Re:how museums make art history -who carries the weight?

[ Thread ][ Subject ][ Author ][ Date ]
Betty Bowen (
Wed, 10 Feb 1999 09:49:24 -0600

Like any profession, there are generally held views in art history, but
those are a moving target, filtered through the fashionable thinking of the
time and the cultural baggage the curator/writer brings to the project.

An example of how Art History can be made - (Judy will know what I'm talking
about!)There was a "blockbuster" exhibit here in OK last year that was based
on (to me) pretty shaky ground - a possible link between two famous
landscape painters. One painter is heavily represented in a local collection
but didn't draw crowds and the other a major international crowd-pleaser
with an exhibit available for tour - not likely coming to Oklahoma.

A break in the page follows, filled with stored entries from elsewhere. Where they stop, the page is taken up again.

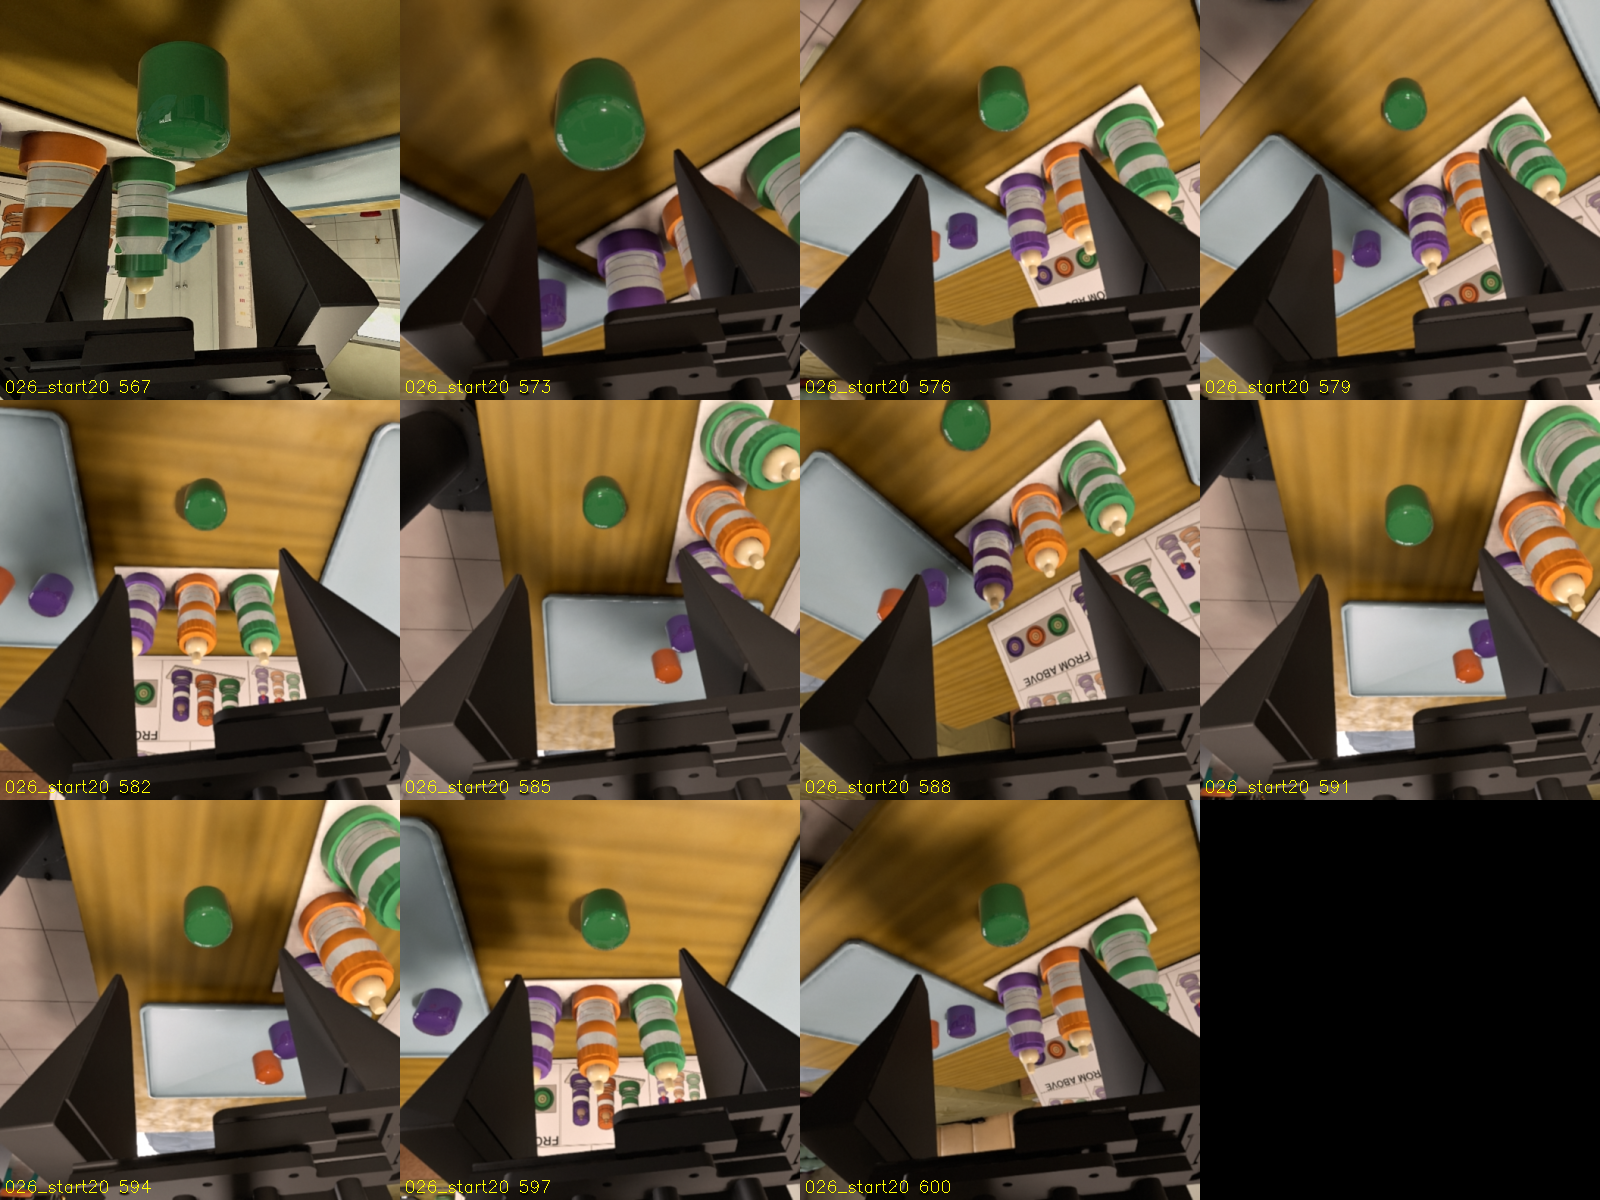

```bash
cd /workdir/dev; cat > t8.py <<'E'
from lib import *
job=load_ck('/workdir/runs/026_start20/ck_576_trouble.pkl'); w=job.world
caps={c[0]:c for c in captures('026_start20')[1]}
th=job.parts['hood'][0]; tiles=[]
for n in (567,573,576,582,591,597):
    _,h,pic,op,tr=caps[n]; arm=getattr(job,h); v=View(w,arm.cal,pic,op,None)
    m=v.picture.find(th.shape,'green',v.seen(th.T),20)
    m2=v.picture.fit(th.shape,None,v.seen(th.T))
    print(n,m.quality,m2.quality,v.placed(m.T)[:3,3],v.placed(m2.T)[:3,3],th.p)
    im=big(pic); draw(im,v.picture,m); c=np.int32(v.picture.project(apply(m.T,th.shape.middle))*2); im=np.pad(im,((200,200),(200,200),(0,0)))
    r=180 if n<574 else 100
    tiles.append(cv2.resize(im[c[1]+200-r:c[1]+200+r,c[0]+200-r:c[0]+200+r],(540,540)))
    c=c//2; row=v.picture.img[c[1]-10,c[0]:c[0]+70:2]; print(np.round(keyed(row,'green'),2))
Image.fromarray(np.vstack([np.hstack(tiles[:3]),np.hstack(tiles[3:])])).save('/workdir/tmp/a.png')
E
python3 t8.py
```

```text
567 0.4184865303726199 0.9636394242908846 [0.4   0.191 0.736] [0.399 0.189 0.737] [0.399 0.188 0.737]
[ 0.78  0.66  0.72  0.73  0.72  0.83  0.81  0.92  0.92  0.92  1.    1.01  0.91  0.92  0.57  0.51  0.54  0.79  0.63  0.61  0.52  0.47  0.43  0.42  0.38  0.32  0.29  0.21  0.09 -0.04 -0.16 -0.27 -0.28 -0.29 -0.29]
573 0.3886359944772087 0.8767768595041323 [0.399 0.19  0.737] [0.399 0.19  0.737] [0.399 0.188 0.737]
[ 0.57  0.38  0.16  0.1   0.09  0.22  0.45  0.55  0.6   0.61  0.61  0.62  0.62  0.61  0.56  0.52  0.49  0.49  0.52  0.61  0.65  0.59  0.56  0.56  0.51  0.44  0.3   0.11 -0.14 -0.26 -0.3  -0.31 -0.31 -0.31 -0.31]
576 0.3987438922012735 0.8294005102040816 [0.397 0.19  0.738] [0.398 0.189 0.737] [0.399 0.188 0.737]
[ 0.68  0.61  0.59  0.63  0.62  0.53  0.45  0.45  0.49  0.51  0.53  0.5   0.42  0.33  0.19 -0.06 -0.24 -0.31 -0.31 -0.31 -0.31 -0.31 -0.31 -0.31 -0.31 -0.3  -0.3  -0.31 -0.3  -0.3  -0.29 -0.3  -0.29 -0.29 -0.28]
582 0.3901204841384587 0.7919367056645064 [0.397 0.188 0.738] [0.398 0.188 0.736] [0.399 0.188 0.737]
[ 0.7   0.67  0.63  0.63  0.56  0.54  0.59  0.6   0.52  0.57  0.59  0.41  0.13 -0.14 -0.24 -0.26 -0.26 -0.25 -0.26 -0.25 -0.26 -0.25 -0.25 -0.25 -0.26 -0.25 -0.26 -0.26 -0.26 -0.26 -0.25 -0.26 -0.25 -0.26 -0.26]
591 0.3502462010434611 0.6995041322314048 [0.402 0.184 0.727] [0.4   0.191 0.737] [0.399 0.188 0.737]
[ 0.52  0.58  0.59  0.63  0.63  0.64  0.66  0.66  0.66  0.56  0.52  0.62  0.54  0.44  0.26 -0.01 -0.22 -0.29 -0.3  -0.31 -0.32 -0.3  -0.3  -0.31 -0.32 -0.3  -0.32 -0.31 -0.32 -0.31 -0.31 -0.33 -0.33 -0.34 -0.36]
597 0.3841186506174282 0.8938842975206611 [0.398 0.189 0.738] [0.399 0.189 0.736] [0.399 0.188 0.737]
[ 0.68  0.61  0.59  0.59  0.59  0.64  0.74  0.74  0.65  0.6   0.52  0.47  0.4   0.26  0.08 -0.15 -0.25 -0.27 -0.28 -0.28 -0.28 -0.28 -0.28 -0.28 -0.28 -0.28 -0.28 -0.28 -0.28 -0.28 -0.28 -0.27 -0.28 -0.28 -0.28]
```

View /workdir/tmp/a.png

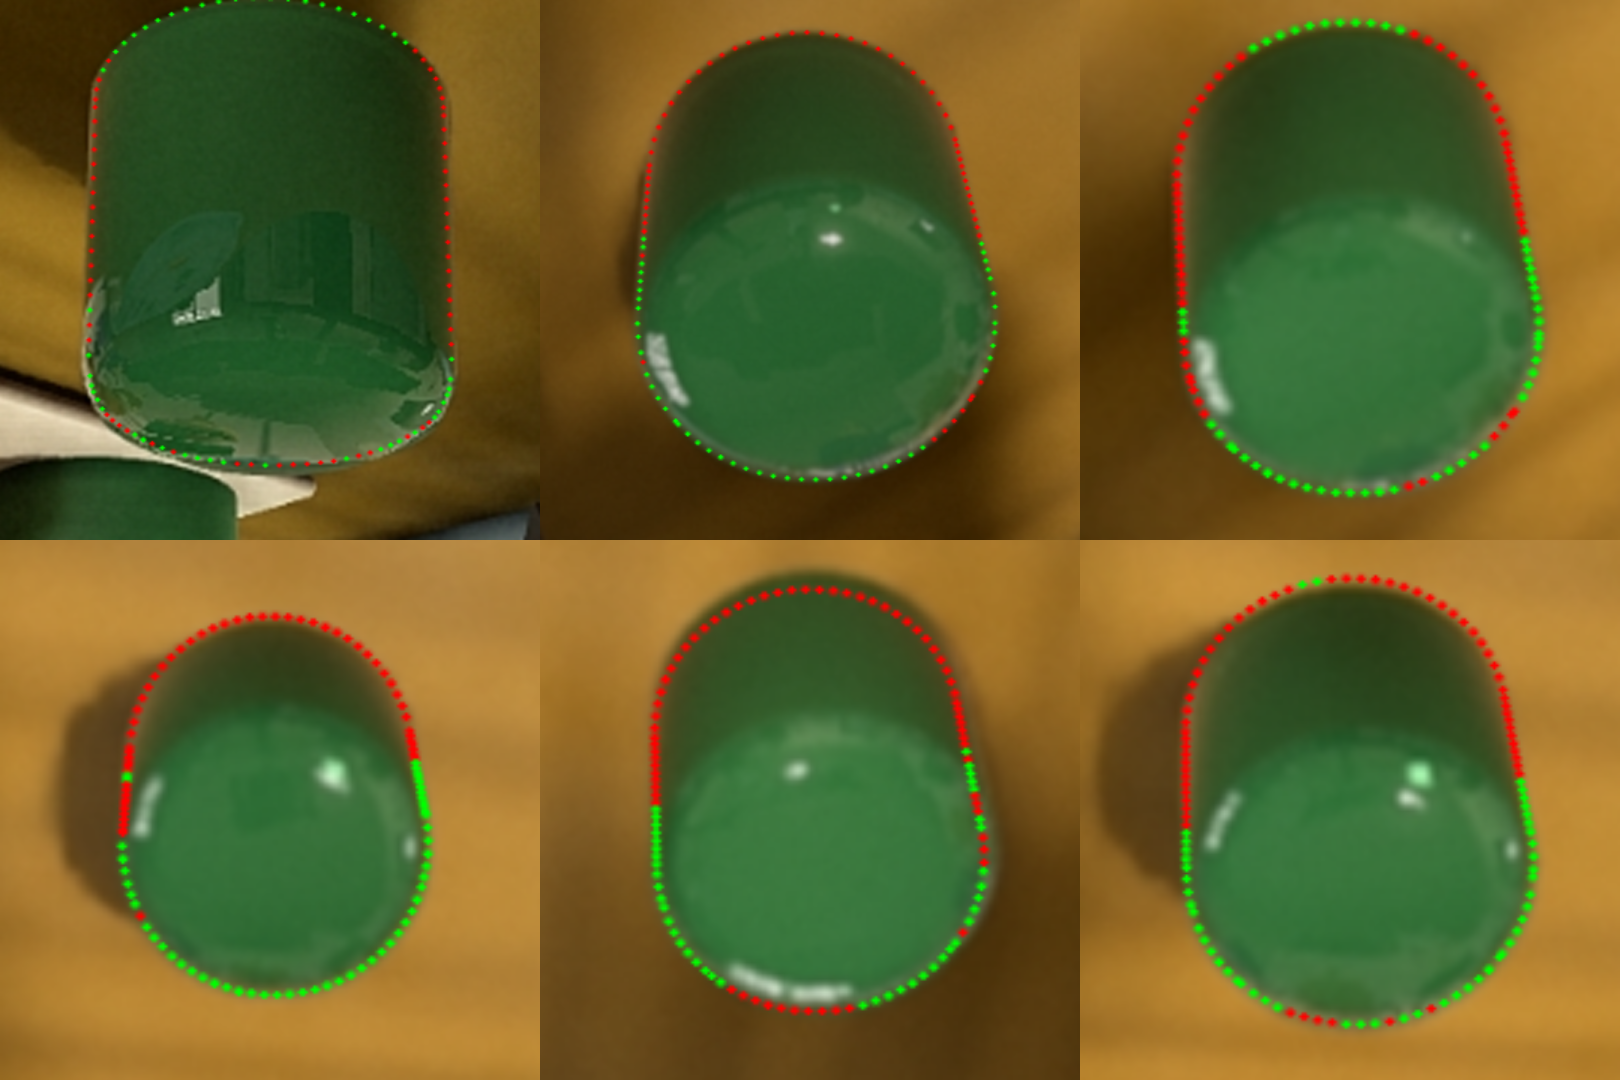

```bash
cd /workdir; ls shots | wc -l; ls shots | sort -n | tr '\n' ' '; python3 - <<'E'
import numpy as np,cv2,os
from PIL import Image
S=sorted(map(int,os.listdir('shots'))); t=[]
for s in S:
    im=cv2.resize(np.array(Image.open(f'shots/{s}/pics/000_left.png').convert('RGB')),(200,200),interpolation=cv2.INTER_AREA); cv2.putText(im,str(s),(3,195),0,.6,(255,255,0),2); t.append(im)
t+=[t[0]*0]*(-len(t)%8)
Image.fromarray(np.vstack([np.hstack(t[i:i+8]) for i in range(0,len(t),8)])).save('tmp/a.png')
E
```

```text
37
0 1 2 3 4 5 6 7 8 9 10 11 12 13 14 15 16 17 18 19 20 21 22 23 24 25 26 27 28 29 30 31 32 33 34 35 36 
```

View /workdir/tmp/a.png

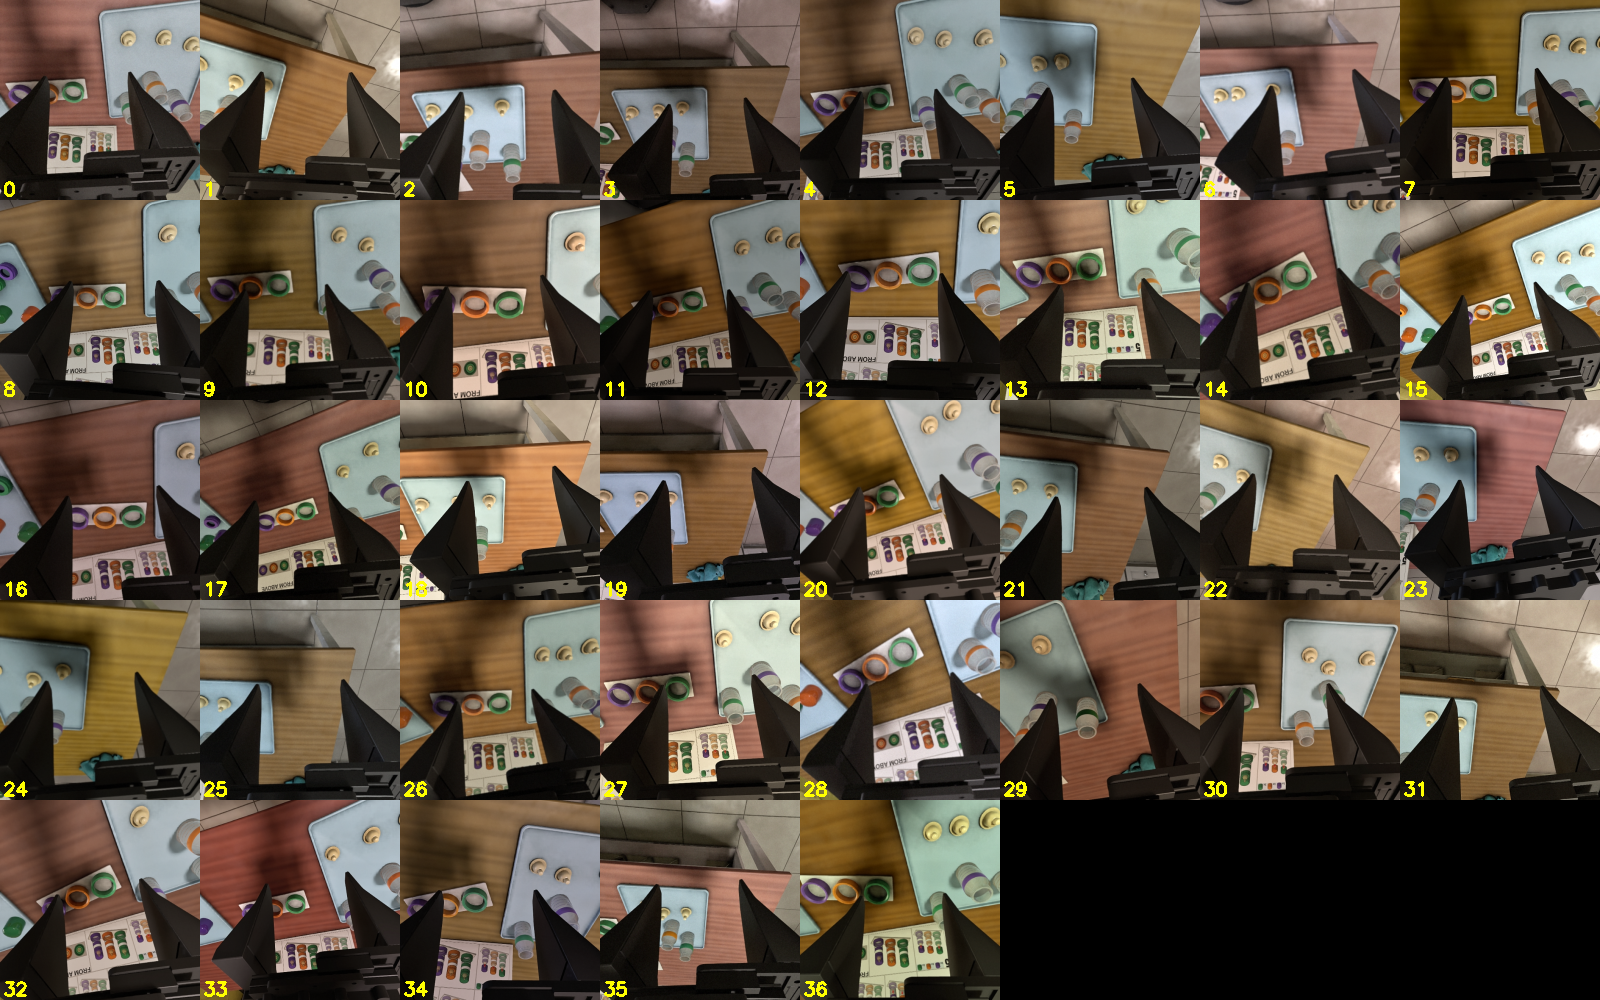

One local museum had collection #1, another was having trouble paying for
their new elaborate building addition. The two museums got together and were
able to "land" artist #2 because they were able to present an "influence"
theory to artist #1. A real coup! Promoted the heck out of it - it even
made the cover of the city phone book for the year. Whether or not there
really was a significant link of influence faded in importance next to the
ticket sales, but now the public here "accepts" that there was, with the
added bonus of the local collection appearing a little more important
because of the new perception of the artist's association with painter #2.